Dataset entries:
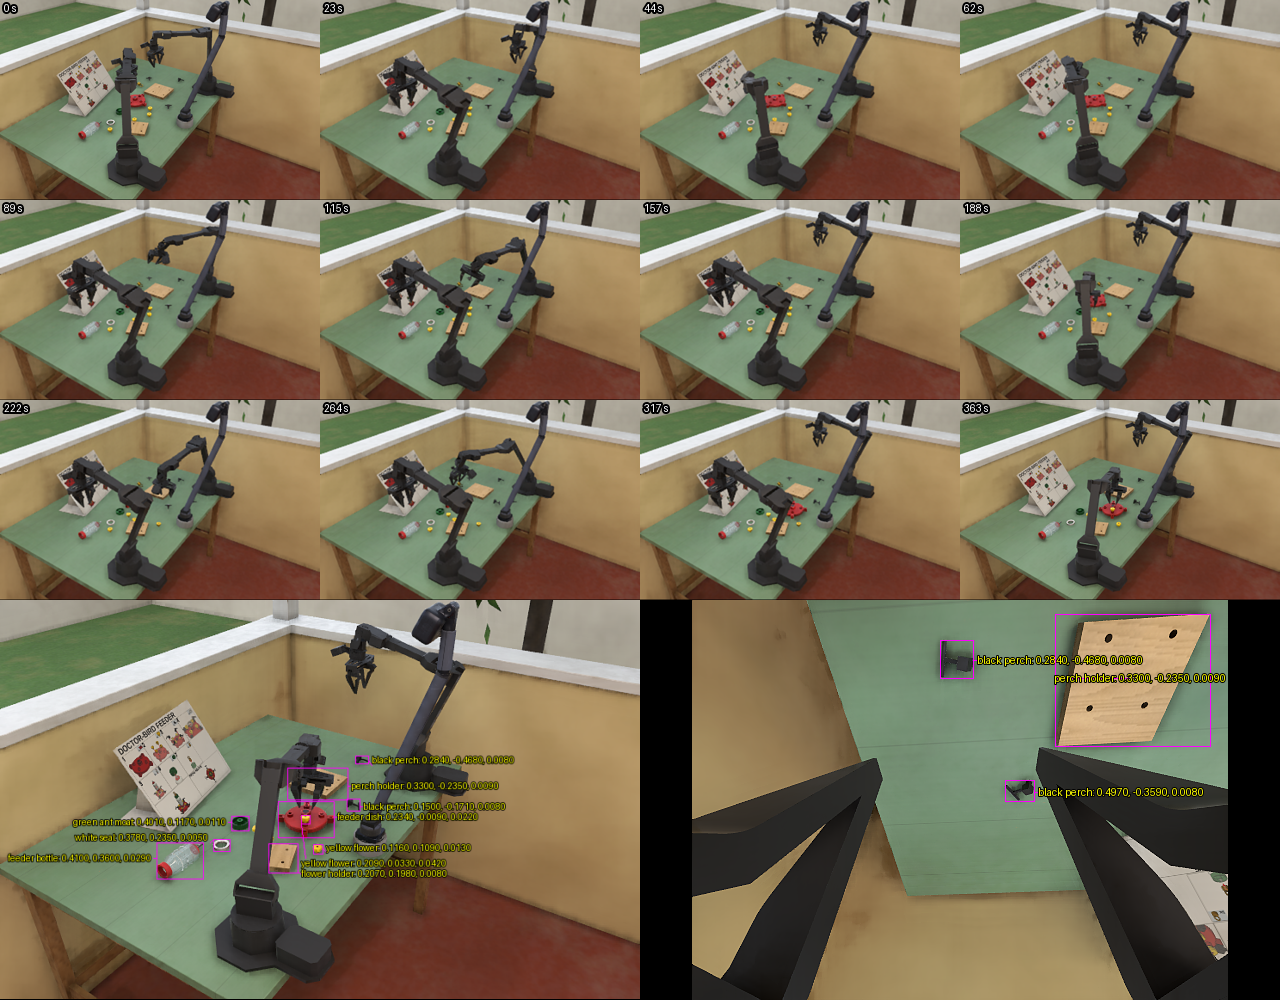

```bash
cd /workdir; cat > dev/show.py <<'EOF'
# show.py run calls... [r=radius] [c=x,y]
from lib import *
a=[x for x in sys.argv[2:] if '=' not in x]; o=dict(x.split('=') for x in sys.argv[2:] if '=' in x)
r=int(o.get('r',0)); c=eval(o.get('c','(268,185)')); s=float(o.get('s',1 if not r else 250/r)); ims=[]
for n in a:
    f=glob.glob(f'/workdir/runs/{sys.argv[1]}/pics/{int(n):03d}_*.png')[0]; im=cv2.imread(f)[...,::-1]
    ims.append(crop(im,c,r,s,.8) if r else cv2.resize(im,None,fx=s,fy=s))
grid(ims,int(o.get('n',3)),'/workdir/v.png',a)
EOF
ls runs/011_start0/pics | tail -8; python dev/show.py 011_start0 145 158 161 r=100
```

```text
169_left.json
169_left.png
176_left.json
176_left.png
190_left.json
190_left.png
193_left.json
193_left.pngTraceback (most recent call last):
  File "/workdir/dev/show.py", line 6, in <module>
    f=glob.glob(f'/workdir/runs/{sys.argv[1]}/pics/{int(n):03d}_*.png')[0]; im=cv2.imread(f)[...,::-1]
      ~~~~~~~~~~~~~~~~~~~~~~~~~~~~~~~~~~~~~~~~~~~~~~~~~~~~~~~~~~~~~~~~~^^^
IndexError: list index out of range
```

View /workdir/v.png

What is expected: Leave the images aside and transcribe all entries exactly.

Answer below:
```bash
cd /workdir; cat > dev/show.py <<'EOF'
# show.py run calls... [r=radius] [c=x,y]
from lib import *
a=[x for x in sys.argv[2:] if '=' not in x]; o=dict(x.split('=') for x in sys.argv[2:] if '=' in x)
r=int(o.get('r',0)); c=eval(o.get('c','(268,185)')); s=float(o.get('s',1 if not r else 250/r)); ims=[]
for n in a:
    f=glob.glob(f'/workdir/runs/{sys.argv[1]}/pics/{int(n):03d}_*.png')[0]; im=cv2.imread(f)[...,::-1]
    ims.append(crop(im,c,r,s,.8) if r else cv2.resize(im,None,fx=s,fy=s))
grid(ims,int(o.get('n',3)),'/workdir/v.png',a)
EOF
ls runs/011_start0/pics | tail -8; python dev/show.py 011_start0 145 158 161 r=100
```

```text
169_left.json
169_left.png
176_left.json
176_left.png
190_left.json
190_left.png
193_left.json
193_left.pngTraceback (most recent call last):
  File "/workdir/dev/show.py", line 6, in <module>
    f=glob.glob(f'/workdir/runs/{sys.argv[1]}/pics/{int(n):03d}_*.png')[0]; im=cv2.imread(f)[...,::-1]
      ~~~~~~~~~~~~~~~~~~~~~~~~~~~~~~~~~~~~~~~~~~~~~~~~~~~~~~~~~~~~~~~~~^^^
IndexError: list index out of range
```

View /workdir/v.png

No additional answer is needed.